The crater has a strong signal for a particular type of magnesium sulphate (kieserite) which is likely to help Opportunity fill in the story it has been developing these past six years.
This story, written in the rocks of all the craters visited by the rover, tells us of a Mars that was probably losing its atmosphere about 3.8-4.0 billion years ago - a planet where acidic surface waters were in retreat. Ray Arvidson is the rover's deputy principal investigator. He told me:
"These craters are Nature’s drills to expose the bedrock. What we've seen throughout the history of this mission is continuing evidence that our original hypothesis is correct - that these are layered sedimentary rocks during what appears to be a drying-out period on Mars where occasionally there would be wet playas or lakes that would form mud, would dry out, the wind would blow, make sandstones, they'd accumulate, and then the ground water would come up and cement everything."
In other words, Opportunity is giving us a window on to the time when Mars was in the process of turning into the cold, dusty, desolate world we recognise today.
The rovers were designed for a three-month mission
But Santa Maria is just for starters. Six kilometres as the crow flies in a south-easterly direction is the 22km-diamter Endeavour Crater.
The impact which made this bowl has exposed even older rocks. These show evidence from orbit of clay minerals that were likely formed 4-4.5bn years ago in long-standing, neutral water.
This would be a window on to Mars' wetter, warmer past, a time when microbial life could perhaps have found conditions to its liking.
The clay mineral deposits look to be pretty big, covering a peak on the crater rim called Cape Tribulation. The peak is just visible to Opportunity when it looks to the horizon.
Will the rover make it to Endeavour after studying Santa Maria; will its systems hold out on the great drive?
Well, the signs are encouraging.
Santa Maria viewed from orbit: It was dug out in the geologically recent past
The "senior marathon runner" has managed more than 12km in just the past Martian year.

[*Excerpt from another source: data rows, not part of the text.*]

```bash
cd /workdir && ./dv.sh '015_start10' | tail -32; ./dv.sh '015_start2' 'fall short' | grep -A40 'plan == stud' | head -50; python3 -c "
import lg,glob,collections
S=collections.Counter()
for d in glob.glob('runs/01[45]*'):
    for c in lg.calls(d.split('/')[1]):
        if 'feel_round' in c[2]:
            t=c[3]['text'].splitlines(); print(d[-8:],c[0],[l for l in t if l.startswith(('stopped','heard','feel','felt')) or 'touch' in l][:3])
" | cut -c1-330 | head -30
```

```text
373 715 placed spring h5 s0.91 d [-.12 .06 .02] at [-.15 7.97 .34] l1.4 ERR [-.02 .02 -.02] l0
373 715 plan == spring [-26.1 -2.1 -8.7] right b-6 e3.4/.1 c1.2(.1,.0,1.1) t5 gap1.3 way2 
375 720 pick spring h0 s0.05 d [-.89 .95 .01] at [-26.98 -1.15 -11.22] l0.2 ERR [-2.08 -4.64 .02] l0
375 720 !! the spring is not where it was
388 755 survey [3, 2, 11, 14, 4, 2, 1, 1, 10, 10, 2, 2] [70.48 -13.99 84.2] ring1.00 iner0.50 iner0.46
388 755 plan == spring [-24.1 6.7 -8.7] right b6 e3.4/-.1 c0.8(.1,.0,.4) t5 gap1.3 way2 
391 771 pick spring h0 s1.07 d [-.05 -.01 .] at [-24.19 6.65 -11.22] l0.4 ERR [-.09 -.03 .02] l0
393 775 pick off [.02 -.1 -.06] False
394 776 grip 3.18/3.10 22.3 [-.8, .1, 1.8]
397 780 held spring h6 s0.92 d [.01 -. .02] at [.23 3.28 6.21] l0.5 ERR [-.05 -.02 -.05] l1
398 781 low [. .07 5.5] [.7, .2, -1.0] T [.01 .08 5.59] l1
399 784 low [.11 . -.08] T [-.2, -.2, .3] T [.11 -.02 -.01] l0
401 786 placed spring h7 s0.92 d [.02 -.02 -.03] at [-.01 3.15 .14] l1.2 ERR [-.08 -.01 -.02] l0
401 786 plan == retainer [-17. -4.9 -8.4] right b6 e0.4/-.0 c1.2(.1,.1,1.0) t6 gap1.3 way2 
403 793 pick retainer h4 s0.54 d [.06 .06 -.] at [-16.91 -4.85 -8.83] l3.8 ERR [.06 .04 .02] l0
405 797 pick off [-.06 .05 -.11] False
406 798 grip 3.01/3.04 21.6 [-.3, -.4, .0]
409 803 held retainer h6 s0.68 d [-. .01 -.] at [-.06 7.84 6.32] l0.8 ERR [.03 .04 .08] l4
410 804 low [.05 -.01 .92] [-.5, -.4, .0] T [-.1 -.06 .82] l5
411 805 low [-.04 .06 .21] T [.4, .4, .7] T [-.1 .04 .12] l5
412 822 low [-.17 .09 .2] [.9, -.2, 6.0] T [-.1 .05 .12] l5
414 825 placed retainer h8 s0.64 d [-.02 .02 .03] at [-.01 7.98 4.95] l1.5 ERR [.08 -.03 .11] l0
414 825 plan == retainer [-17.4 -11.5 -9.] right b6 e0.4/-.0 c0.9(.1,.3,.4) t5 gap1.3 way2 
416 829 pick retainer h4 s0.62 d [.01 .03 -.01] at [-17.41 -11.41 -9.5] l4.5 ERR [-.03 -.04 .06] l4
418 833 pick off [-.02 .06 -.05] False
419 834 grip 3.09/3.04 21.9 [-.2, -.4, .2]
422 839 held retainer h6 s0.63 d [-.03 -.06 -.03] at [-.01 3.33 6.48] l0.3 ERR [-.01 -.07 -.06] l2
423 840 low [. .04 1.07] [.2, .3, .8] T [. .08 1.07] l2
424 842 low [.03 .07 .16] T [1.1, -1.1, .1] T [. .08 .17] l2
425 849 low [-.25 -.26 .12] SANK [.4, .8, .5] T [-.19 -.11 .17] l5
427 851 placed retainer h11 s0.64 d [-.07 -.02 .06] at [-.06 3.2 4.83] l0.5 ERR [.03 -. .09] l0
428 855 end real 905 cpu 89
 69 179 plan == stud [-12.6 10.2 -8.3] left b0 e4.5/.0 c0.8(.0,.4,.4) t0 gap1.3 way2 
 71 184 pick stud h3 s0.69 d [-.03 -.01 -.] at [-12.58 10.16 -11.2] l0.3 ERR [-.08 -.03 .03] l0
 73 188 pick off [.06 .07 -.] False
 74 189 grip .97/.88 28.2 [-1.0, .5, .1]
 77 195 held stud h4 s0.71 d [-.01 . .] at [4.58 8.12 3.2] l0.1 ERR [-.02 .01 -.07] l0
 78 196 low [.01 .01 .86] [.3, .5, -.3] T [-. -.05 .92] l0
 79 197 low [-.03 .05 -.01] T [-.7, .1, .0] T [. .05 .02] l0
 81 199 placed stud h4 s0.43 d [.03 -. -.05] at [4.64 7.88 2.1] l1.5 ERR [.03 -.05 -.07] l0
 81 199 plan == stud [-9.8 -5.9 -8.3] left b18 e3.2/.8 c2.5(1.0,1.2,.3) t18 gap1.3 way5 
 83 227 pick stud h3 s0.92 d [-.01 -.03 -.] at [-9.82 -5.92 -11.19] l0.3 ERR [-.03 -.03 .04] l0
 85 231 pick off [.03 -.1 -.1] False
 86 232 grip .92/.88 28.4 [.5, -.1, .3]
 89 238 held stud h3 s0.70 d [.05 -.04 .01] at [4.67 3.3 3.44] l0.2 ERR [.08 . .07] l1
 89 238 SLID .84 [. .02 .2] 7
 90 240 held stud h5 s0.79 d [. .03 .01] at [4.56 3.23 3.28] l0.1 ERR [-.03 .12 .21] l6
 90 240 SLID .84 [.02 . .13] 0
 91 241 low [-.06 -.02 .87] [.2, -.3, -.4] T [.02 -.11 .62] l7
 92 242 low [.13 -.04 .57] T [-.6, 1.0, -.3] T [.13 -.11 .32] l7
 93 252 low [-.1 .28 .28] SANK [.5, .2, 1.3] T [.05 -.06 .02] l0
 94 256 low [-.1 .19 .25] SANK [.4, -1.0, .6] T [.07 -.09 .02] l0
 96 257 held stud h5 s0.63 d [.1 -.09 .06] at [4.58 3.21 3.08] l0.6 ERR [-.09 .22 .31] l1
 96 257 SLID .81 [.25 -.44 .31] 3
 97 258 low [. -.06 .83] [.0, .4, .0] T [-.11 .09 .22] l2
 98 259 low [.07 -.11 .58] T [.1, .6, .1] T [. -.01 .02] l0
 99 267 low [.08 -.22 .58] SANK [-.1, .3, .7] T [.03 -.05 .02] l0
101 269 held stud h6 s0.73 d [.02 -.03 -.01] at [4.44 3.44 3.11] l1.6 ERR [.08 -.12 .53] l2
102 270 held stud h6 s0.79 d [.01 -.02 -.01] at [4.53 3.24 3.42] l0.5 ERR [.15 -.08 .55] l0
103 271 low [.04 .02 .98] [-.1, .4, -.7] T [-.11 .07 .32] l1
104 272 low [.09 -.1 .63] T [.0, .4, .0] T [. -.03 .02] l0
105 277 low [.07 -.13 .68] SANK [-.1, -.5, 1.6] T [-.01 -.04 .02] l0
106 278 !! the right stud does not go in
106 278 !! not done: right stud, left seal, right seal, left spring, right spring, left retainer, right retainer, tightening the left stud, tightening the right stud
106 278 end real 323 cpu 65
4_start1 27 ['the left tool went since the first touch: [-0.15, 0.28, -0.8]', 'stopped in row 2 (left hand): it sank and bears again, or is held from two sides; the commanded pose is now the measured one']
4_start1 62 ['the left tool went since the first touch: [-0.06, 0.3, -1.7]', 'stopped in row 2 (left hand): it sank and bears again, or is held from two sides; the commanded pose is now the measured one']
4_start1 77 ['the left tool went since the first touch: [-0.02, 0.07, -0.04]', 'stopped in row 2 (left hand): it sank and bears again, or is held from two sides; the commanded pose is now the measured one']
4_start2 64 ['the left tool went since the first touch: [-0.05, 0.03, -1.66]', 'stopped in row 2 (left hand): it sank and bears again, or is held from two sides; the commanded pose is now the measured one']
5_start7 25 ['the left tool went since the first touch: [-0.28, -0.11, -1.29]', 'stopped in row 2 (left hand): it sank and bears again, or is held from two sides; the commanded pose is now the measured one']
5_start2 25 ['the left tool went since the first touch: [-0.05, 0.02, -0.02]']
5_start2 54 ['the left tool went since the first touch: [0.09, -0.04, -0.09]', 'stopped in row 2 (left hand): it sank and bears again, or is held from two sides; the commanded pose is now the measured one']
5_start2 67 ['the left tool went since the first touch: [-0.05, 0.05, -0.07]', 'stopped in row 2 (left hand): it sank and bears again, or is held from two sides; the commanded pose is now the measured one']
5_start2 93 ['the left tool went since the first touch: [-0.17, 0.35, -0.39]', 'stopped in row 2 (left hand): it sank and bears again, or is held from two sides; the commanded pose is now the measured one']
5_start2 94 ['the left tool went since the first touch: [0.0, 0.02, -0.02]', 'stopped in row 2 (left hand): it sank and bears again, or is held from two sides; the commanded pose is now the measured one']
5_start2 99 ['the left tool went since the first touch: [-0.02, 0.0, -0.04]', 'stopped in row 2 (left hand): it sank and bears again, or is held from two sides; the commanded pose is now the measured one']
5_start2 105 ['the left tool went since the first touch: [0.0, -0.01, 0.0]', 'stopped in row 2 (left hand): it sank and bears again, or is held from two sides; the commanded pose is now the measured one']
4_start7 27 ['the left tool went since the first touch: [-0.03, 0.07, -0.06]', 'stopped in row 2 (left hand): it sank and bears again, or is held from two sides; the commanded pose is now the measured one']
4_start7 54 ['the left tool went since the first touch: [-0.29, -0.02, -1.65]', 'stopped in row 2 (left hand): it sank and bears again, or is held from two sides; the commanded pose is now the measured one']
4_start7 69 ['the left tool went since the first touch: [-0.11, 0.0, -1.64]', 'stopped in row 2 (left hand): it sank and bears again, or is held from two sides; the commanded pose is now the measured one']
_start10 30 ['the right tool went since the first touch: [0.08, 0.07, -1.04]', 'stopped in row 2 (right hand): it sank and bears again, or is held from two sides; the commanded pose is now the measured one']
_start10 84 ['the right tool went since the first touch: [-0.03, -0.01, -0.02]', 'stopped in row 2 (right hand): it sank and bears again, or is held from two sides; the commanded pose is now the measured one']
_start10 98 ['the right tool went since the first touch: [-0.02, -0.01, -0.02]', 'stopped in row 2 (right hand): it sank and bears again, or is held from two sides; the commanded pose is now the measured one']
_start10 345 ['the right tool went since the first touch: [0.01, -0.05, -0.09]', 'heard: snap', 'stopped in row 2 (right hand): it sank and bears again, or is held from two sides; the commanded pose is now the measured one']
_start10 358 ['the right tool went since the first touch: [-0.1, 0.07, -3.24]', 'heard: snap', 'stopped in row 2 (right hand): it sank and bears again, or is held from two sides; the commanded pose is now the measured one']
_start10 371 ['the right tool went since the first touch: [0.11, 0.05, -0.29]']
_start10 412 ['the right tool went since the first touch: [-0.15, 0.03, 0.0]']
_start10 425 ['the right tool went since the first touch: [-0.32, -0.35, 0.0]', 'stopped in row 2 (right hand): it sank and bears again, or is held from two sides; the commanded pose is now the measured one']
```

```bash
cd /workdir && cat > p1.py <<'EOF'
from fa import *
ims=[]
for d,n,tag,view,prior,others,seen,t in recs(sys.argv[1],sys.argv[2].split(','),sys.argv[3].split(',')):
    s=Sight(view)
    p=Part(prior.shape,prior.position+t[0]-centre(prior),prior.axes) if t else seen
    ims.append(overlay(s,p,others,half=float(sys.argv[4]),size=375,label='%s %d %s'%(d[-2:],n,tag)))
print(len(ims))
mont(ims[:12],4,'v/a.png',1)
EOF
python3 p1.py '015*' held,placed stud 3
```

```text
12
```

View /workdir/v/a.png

Nothing is for certain, of course, and you’ll notice I've made no mention in this post so far of Spirit, the other Nasa rover on Mars. Its seventh anniversary actually comes up before Opportunity, on 4 January.

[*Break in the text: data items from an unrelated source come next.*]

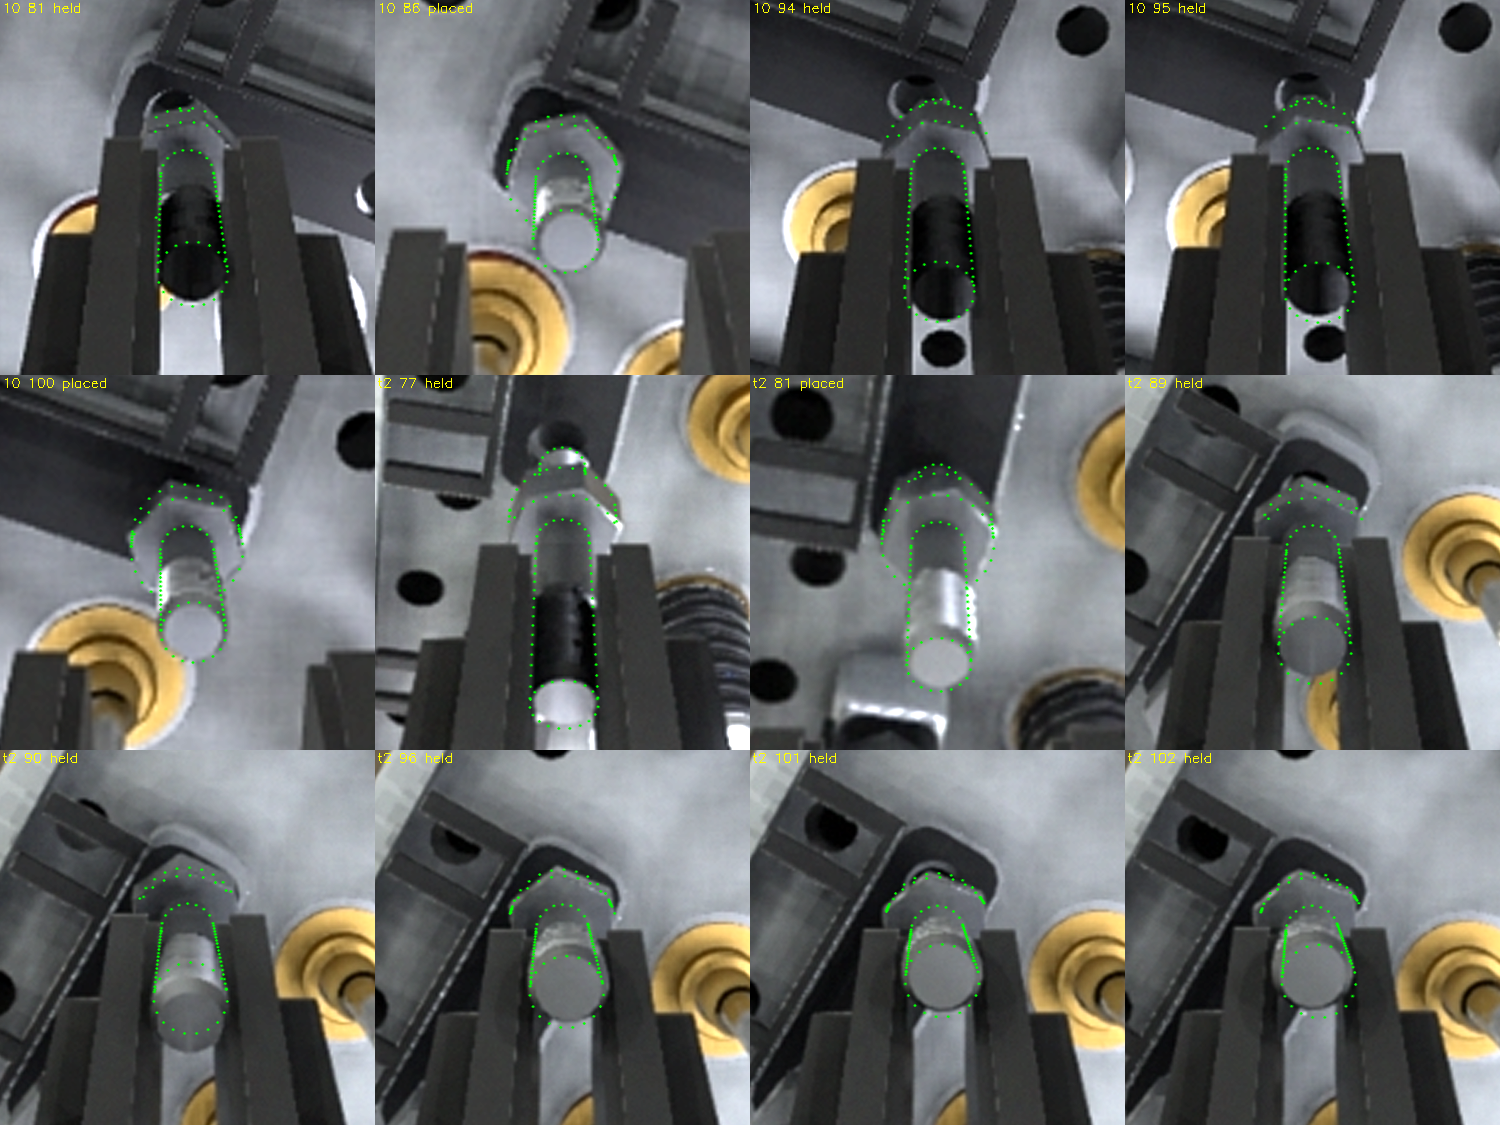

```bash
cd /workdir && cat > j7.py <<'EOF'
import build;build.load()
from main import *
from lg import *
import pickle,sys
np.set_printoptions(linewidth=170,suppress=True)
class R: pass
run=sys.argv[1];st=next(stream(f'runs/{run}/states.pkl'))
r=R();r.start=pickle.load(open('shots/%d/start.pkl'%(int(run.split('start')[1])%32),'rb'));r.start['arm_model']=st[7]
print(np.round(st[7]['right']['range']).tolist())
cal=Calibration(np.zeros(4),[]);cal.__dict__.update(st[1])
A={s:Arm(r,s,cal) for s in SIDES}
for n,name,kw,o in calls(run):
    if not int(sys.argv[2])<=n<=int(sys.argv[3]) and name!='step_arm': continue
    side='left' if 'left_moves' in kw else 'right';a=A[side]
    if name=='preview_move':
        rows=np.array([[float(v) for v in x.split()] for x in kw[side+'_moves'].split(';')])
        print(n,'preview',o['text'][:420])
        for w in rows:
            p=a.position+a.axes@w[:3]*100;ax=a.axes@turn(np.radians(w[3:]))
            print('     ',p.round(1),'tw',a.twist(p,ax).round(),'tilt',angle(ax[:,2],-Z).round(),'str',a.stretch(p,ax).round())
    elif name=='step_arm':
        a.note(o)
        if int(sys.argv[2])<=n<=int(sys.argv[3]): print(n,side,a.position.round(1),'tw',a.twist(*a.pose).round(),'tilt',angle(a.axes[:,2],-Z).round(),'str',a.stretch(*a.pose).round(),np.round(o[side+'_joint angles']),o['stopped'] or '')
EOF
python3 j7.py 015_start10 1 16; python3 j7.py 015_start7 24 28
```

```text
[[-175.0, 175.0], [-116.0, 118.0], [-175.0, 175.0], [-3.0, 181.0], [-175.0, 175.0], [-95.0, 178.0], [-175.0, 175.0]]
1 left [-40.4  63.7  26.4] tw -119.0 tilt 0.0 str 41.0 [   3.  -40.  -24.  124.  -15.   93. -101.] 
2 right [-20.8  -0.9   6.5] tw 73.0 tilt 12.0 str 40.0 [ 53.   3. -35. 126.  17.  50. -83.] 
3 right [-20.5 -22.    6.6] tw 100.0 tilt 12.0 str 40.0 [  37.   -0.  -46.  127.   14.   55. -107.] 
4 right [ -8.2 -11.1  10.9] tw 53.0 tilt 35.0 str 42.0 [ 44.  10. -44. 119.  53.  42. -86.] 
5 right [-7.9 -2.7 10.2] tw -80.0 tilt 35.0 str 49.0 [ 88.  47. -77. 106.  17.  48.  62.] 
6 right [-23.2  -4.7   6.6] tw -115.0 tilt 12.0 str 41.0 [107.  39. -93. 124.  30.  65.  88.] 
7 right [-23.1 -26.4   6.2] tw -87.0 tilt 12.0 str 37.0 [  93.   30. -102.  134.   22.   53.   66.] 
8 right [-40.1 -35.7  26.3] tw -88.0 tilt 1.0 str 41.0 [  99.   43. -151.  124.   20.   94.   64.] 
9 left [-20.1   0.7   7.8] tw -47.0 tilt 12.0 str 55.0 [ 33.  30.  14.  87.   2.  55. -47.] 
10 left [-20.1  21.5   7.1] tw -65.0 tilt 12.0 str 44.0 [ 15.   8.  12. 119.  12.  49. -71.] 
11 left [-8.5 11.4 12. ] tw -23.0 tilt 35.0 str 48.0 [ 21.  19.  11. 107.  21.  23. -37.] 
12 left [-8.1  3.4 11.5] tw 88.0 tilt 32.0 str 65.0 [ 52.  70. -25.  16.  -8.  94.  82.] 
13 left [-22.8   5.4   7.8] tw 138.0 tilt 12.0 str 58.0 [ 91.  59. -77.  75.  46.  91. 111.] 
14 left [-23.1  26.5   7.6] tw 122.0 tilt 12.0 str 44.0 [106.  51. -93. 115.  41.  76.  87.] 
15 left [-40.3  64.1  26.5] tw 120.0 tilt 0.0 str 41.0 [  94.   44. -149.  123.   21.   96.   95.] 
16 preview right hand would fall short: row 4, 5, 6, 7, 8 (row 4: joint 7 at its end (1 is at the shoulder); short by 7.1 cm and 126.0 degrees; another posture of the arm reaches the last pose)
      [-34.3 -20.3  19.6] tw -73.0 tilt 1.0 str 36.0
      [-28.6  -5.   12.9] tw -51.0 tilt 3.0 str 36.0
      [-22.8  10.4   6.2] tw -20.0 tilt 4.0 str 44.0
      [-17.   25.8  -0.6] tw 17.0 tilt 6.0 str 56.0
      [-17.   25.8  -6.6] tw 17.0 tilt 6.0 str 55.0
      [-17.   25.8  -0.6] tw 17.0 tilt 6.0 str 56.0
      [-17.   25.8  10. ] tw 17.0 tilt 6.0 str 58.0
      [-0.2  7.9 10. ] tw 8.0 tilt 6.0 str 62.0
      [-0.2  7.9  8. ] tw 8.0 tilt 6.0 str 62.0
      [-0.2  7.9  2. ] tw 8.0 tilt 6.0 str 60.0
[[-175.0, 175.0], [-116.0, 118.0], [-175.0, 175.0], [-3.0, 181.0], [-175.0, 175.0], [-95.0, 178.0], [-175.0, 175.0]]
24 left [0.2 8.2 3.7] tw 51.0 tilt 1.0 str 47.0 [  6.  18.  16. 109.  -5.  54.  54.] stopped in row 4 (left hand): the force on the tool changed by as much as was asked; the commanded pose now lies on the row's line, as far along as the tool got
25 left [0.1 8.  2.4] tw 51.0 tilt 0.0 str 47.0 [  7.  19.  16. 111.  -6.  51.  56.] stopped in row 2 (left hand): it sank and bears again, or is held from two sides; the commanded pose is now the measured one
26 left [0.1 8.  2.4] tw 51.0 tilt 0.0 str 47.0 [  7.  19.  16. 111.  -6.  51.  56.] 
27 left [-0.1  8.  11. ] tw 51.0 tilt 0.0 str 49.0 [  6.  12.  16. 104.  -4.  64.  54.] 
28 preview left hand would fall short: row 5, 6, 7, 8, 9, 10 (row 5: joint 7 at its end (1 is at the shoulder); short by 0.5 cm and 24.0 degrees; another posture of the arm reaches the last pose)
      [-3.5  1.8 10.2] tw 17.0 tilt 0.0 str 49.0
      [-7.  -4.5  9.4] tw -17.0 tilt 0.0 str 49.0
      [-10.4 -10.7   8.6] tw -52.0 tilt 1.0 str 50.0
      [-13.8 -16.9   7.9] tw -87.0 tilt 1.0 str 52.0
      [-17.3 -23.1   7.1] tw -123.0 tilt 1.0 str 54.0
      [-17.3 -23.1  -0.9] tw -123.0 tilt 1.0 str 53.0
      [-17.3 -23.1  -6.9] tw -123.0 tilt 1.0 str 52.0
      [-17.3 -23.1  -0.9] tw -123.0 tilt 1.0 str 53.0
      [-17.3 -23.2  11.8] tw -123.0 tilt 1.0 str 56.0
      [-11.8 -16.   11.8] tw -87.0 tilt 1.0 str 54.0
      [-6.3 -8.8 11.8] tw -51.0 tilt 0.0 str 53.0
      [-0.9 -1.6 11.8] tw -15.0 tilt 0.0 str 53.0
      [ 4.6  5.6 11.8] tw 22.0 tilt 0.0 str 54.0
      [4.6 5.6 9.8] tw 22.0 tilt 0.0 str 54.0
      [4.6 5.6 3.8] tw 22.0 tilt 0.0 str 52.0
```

Spirit is stuck fast in a sand trap, and has been in winter hibernation since March.
Sited at a higher latitude in the Martian Southern Hemisphere than is Opportunity, it doesn't currently receive enough sunlight to power its solar cells and communicate with Earth.
Callas and his team of engineers have long since given up hope of ever driving Spirit again, but they do want to revive the machine - if only to act as a static weather station. Callas told me:
"Spirit is located further south than Opportunity is, and so its winters are a lot deeper and tougher. We've always had to position the rover by tilting it so that the solar arrays point towards the north. We weren't able to do that so the rover didn't have enough energy to stay awake in the winter time and so it’s gone into a deep sleep. Our models estimated that at some point in the springtime the rover would power back up.
"The concern though is that the rover should have seen colder temperatures than it had ever seen on Mars, and that it would get below the nominal cold operating temperature for the electronics.
"There's a risk that the rover wouldn't survive the winter. We're listening now; we're listening every day to see if the rover would autonomously wake up and talk to us. We've also been actively commanding to the rover in case it’s in a potential alternative fault mode. But the period of peak solar energy production is going to be around the mid-March timeframe.
"If we have not heard from Spirit by then the likelihood of hearing beyond that starts to decrease."